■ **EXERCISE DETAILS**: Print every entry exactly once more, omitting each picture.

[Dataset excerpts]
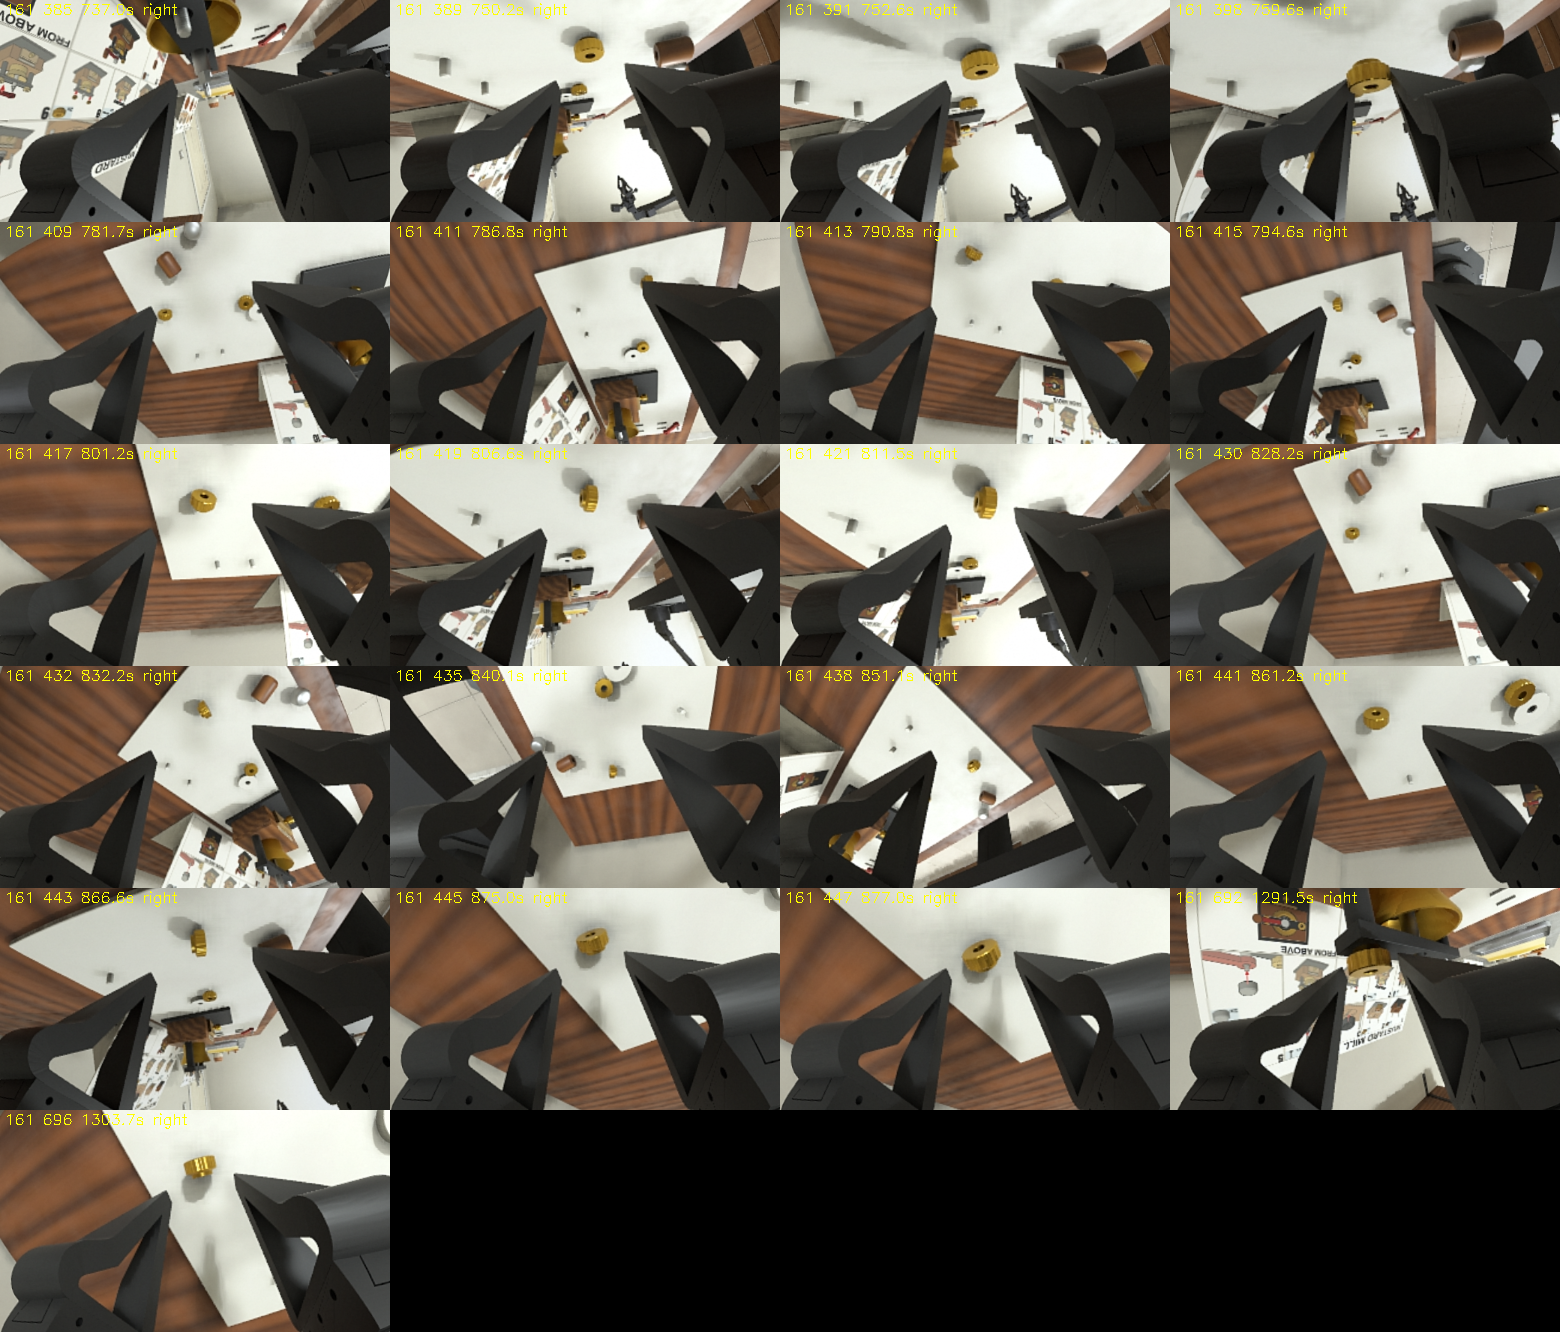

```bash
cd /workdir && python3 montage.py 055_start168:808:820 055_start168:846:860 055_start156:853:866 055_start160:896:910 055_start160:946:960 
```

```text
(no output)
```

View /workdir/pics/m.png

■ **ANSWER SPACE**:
```bash
cd /workdir && python3 montage.py 055_start168:808:820 055_start168:846:860 055_start156:853:866 055_start160:896:910 055_start160:946:960 
```

```text
(no output)
```

View /workdir/pics/m.png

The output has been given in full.